Let me preface our outing by talking for a moment about the Algarve countryside. For the most part it’s wickedly rocky. The remains of old walls line the hillsides, evidence of generations of hard labour by subsistence farmers who moved the rocks to eke a living from the land.

Most farmers lived in small communities, often of barely half a dozen houses. The houses were thick-walled, built of mud and rocks and finished with lime plaster. The roofs were tiles laid on canes.
One such community is Estiveira, clearly visible about 3 kms away on the next rise. It was there we started out on a 3-hour walk that led high into the hills. Nary a soul was about – just an occasional bird or lizard.

Three times we passed deserted hamlets, the small houses bereft of their roofs, lying open to the sun. Some of the walls had started to collapse, exposing their rock and mud interiors. In the main though, the plastered walls and the decorated "platibanda" strips along the top of the walls were in good shape.



On our return Jones and I both went out like lights on the bed, in spite of the growl from Natasha’s busy vacuum cleaner downstairs. I was woken by a sudden Jones leap from the bed. She’d been woken herself, she confessed a minute later, by a bite on her tummy, courtesy of a tick she’d picked up along the way. It went down the loo. Jones’s soft heart for bees and butterflies, which she rescues from the windows, doesn’t extend to ticks.
After dropping Natasha in Loule that evening, we went on to Faro for cocktails to mark the opening of a new rehearsal room for the Orchestra of the Algarve – of which we’re minor patrons. Following drinks and a few forgettable speeches, we trooped inside for a little chamber music.
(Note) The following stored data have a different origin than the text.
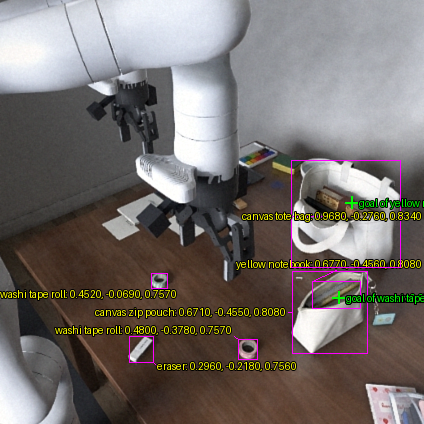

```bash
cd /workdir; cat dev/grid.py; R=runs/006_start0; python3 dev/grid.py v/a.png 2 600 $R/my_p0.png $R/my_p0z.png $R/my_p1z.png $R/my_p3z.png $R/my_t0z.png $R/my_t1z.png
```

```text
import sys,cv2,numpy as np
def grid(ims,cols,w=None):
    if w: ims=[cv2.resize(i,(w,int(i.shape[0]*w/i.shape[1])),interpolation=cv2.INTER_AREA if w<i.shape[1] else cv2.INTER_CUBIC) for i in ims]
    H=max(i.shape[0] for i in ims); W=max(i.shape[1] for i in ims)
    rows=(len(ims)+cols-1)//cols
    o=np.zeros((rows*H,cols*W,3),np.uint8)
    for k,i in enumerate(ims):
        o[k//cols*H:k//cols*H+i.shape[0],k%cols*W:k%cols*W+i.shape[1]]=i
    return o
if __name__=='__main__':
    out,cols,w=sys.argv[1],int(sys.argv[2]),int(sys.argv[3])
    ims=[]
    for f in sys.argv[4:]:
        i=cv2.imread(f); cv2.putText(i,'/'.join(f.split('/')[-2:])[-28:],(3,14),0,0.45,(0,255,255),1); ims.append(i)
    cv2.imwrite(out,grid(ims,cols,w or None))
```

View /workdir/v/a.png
Chamber music is something that mainly I can live without. Even so, I quite liked a piece for piano and cello. (Jones preferred a piano-bassoon - spelled “basson” - duet.) I failed to recognise the cellist, whom we’ve often seen, because for once she had her hair drawn back – and was chided by my beloved for being obtuse. (I think that’s a kind of angle.)
We made another trip to Faro to renew my international driving licence, discovering on arrival that the offices of the Portuguese AA had moved from the outskirts to the centre. So we trekked in and hunted around for somewhere for the dogs to lift their legs. Prominent signs banned 4-legged visitors from the few green spaces. At least I found the new office free of customers and was able to leave with the document 20 minutes later. It’s never been sought on my many visits to Canada. But Sod’s law says that it would be if I didn’t have it.
On the way home, we stopped off at “Honda” to check out a minor intermittent leak that, has irritated Jones by dropping oil on her cobbles. I’d taken the car once before, soon after the service that provoked the leak, but without having the problem identified. While Honda raised the car and Jones walked the dogs, I wandered around the showroom, eyeing the latest models and wincing at the prices. The new CRV costs 45,000 euros plus – nearly half of it tax. It’s outrageous.

I dropped in one morning on the little old cobbler who operates, hunched over his last, in a dark Dickensian room close to the senior university. A handwritten sign, tied to the railings, proclaims his trade. Shoes, bits of leather and scraps of iron lie scattered about the room. I wanted to take a picture but the old man said the place was too untidy. I presented him with one of one of Jones’s shoes, the stitching of which had given way at the heel.
Several days later I went back to fetch the shoe. The cobbler had sewn a neat patch inside the heel, maybe half an hour's work. The charge for this, he said, was one euro. I gave him two and he thought it was Christmas. He, and one other old fellow, are the last cobblers practicing their trade in Loule, and are going the way of Estiveira. The new breed operate in shopping centres, with a range of high-tech “while you wait” equipment. I like the old ones better.